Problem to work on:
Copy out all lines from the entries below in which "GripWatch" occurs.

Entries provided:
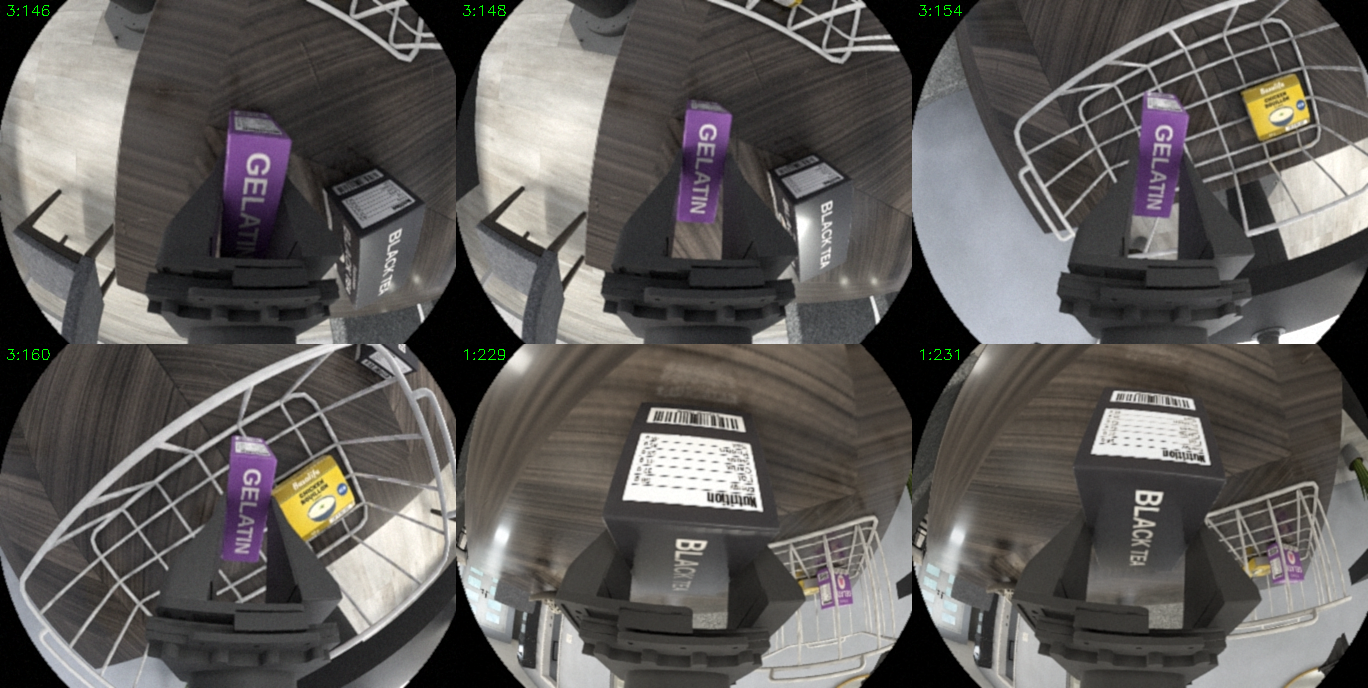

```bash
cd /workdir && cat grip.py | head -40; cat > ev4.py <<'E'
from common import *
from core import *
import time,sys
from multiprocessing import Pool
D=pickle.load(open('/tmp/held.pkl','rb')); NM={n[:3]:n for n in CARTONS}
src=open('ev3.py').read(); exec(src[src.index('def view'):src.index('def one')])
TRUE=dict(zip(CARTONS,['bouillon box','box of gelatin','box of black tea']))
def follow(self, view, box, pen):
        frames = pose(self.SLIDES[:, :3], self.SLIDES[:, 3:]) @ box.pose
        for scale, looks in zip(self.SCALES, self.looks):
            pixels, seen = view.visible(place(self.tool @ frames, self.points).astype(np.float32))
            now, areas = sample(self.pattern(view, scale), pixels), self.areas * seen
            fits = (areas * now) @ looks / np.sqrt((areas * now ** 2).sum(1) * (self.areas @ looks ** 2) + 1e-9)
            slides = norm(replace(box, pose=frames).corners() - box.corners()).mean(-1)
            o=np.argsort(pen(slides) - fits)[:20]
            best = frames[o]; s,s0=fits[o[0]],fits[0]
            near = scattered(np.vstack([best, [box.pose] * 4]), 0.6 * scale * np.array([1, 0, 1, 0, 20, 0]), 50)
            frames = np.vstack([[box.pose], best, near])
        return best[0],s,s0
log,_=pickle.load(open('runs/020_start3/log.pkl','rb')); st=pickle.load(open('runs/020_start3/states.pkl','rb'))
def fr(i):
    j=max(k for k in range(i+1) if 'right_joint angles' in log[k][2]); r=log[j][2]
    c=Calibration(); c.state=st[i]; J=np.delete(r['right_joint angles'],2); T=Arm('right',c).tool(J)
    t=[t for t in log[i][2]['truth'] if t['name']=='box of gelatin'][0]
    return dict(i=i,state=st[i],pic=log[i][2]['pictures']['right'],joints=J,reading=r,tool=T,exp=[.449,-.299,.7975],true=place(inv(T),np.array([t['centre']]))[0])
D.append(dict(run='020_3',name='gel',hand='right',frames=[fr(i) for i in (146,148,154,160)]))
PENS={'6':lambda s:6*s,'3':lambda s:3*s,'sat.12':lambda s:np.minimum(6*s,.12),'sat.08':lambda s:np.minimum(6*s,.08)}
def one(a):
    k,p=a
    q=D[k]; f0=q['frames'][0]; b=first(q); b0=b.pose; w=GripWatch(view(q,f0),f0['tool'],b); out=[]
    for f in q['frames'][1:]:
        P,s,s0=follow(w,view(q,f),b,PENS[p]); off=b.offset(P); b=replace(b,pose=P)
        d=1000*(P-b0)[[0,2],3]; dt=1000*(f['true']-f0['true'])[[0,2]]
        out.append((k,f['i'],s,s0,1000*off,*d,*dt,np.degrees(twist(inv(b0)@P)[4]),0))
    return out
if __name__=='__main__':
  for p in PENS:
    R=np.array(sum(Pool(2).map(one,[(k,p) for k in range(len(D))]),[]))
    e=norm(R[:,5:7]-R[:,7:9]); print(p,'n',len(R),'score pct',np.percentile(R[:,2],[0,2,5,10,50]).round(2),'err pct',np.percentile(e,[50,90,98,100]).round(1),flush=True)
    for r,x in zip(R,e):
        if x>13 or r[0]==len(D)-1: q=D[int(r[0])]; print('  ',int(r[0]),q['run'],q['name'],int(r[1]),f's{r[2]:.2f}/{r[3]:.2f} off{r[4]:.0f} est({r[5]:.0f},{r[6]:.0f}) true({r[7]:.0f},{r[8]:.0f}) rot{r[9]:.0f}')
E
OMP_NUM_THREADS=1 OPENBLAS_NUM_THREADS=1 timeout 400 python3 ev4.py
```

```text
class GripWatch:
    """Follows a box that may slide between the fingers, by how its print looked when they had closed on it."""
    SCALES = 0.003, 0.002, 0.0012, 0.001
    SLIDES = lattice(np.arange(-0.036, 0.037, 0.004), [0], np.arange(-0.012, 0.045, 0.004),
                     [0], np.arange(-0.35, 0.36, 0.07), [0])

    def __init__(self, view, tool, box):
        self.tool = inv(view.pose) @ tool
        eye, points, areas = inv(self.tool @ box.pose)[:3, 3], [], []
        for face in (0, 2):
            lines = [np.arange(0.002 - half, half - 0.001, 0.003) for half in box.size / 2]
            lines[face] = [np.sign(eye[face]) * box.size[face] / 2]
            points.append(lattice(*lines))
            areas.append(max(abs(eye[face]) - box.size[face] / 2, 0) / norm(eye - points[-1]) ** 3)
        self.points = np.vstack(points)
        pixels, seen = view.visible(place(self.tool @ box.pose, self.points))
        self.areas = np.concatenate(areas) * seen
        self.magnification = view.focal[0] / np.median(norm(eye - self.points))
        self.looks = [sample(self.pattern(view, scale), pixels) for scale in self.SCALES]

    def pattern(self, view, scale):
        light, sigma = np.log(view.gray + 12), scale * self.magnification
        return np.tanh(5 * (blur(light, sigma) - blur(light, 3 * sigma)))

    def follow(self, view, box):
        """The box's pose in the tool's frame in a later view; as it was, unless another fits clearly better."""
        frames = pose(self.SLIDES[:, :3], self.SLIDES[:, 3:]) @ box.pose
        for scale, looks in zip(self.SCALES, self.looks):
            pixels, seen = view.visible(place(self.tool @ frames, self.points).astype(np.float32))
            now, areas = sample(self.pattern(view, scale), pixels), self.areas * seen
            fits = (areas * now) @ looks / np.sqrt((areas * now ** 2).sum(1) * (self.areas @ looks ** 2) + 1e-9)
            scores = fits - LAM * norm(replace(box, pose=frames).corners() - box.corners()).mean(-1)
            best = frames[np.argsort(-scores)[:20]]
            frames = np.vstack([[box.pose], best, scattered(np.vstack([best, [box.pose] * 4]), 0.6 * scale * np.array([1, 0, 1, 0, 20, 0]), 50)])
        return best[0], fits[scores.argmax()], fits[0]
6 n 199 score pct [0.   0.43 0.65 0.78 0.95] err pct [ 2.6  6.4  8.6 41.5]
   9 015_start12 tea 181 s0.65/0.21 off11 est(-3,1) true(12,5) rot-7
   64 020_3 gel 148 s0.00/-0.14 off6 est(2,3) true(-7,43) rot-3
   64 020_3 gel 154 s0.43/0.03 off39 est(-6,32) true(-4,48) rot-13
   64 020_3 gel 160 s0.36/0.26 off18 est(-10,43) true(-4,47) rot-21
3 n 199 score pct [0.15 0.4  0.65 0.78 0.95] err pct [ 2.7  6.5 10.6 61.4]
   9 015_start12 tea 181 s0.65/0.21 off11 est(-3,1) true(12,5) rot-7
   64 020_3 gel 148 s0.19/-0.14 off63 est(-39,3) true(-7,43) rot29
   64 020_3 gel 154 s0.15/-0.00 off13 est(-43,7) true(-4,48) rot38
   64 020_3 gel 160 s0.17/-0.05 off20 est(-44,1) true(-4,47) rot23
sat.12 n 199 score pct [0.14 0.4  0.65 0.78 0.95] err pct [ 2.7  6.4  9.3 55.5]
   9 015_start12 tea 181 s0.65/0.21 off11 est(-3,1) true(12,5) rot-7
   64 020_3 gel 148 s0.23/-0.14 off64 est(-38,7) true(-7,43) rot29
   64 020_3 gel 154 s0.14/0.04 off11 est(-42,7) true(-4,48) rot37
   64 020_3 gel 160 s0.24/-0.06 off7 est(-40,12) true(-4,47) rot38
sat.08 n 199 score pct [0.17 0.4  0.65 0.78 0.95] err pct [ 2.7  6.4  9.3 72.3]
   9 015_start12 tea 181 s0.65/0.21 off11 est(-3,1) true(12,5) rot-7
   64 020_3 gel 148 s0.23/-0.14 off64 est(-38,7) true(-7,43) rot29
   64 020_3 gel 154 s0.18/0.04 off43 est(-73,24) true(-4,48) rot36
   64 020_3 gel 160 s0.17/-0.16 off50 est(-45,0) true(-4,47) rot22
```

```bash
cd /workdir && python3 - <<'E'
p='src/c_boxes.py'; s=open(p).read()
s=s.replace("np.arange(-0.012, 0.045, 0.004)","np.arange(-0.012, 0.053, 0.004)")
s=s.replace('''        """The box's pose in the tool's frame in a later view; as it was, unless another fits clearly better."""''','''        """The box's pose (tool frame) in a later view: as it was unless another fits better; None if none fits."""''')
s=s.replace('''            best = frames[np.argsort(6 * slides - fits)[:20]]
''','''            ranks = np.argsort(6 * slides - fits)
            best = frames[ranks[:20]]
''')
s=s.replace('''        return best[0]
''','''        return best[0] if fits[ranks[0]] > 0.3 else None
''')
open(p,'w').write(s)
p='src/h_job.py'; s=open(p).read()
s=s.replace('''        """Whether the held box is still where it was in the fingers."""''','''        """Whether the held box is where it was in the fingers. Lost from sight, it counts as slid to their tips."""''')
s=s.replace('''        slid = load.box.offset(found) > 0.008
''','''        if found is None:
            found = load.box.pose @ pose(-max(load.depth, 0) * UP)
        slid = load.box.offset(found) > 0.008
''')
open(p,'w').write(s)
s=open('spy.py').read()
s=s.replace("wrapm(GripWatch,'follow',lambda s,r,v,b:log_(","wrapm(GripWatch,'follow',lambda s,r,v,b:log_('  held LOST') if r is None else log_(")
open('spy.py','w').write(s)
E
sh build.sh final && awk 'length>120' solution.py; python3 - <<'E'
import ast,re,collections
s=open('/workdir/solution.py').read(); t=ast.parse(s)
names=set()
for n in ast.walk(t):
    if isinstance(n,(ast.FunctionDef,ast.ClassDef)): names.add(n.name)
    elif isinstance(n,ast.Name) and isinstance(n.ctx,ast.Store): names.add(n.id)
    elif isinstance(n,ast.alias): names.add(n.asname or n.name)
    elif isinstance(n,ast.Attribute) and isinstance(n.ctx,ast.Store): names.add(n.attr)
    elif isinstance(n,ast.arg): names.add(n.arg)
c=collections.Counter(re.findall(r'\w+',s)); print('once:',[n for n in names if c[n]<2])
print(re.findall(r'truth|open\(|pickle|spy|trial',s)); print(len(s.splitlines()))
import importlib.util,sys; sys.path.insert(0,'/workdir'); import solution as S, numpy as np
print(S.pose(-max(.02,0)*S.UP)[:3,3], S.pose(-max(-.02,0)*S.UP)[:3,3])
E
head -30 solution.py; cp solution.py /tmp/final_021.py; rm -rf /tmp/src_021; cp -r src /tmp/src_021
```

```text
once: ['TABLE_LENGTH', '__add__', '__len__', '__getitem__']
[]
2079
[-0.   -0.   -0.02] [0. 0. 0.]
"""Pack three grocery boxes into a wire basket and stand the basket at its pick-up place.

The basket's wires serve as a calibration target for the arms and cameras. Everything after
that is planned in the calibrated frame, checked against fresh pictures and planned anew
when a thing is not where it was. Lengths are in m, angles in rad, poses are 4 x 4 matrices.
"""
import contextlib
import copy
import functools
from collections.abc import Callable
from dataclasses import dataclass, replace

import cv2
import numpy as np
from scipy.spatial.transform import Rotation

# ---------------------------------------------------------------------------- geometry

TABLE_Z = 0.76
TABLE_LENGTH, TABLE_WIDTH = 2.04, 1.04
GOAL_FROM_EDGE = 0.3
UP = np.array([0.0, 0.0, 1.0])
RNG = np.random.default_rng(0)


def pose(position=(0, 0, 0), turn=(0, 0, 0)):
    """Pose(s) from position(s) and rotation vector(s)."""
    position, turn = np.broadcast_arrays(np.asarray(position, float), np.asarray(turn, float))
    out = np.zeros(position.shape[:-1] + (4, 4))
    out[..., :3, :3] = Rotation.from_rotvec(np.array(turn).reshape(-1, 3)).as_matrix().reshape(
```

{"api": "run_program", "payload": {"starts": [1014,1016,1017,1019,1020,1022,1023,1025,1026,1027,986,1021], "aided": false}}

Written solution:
    q=D[k]; f0=q['frames'][0]; b=first(q); b0=b.pose; w=GripWatch(view(q,f0),f0['tool'],b); out=[]
class GripWatch:
s=s.replace("wrapm(GripWatch,'follow',lambda s,r,v,b:log_(","wrapm(GripWatch,'follow',lambda s,r,v,b:log_('  held LOST') if r is None else log_(")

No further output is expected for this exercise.